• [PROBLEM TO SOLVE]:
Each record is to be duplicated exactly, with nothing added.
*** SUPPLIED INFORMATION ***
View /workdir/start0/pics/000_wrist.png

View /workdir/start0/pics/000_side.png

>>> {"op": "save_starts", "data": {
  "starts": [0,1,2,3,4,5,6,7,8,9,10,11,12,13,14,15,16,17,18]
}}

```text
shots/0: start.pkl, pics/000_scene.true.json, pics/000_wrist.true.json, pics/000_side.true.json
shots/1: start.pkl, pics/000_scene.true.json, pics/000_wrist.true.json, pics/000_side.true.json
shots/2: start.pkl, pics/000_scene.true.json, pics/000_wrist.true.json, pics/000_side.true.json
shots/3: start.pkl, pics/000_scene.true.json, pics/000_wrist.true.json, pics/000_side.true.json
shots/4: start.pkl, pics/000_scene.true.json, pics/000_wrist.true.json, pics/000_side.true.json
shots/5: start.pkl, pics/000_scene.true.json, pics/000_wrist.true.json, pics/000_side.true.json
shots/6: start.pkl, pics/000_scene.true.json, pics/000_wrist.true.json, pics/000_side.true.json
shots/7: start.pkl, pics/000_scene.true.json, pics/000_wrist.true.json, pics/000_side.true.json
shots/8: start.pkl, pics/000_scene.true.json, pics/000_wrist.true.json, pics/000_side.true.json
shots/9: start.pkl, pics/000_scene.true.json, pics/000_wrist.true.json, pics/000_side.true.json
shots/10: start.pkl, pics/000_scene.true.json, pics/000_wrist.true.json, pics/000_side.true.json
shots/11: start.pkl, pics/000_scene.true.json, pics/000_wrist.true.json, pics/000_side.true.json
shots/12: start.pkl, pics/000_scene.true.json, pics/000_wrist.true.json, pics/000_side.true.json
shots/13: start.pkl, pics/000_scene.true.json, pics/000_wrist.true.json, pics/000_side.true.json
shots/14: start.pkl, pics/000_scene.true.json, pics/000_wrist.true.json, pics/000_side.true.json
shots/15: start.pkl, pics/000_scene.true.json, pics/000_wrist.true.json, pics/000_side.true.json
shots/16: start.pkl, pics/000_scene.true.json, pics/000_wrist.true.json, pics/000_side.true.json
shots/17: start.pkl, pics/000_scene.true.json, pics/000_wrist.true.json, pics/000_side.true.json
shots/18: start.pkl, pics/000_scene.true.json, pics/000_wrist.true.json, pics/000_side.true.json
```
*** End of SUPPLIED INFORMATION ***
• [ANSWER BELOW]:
View /workdir/start0/pics/000_wrist.png

View /workdir/start0/pics/000_side.png

>>> {"op": "save_starts", "data": {
  "starts": [0,1,2,3,4,5,6,7,8,9,10,11,12,13,14,15,16,17,18]
}}

```text
shots/0: start.pkl, pics/000_scene.true.json, pics/000_wrist.true.json, pics/000_side.true.json
shots/1: start.pkl, pics/000_scene.true.json, pics/000_wrist.true.json, pics/000_side.true.json
shots/2: start.pkl, pics/000_scene.true.json, pics/000_wrist.true.json, pics/000_side.true.json
shots/3: start.pkl, pics/000_scene.true.json, pics/000_wrist.true.json, pics/000_side.true.json
shots/4: start.pkl, pics/000_scene.true.json, pics/000_wrist.true.json, pics/000_side.true.json
shots/5: start.pkl, pics/000_scene.true.json, pics/000_wrist.true.json, pics/000_side.true.json
shots/6: start.pkl, pics/000_scene.true.json, pics/000_wrist.true.json, pics/000_side.true.json
shots/7: start.pkl, pics/000_scene.true.json, pics/000_wrist.true.json, pics/000_side.true.json
shots/8: start.pkl, pics/000_scene.true.json, pics/000_wrist.true.json, pics/000_side.true.json
shots/9: start.pkl, pics/000_scene.true.json, pics/000_wrist.true.json, pics/000_side.true.json
shots/10: start.pkl, pics/000_scene.true.json, pics/000_wrist.true.json, pics/000_side.true.json
shots/11: start.pkl, pics/000_scene.true.json, pics/000_wrist.true.json, pics/000_side.true.json
shots/12: start.pkl, pics/000_scene.true.json, pics/000_wrist.true.json, pics/000_side.true.json
shots/13: start.pkl, pics/000_scene.true.json, pics/000_wrist.true.json, pics/000_side.true.json
shots/14: start.pkl, pics/000_scene.true.json, pics/000_wrist.true.json, pics/000_side.true.json
shots/15: start.pkl, pics/000_scene.true.json, pics/000_wrist.true.json, pics/000_side.true.json
shots/16: start.pkl, pics/000_scene.true.json, pics/000_wrist.true.json, pics/000_side.true.json
shots/17: start.pkl, pics/000_scene.true.json, pics/000_wrist.true.json, pics/000_side.true.json
shots/18: start.pkl, pics/000_scene.true.json, pics/000_wrist.true.json, pics/000_side.true.json
```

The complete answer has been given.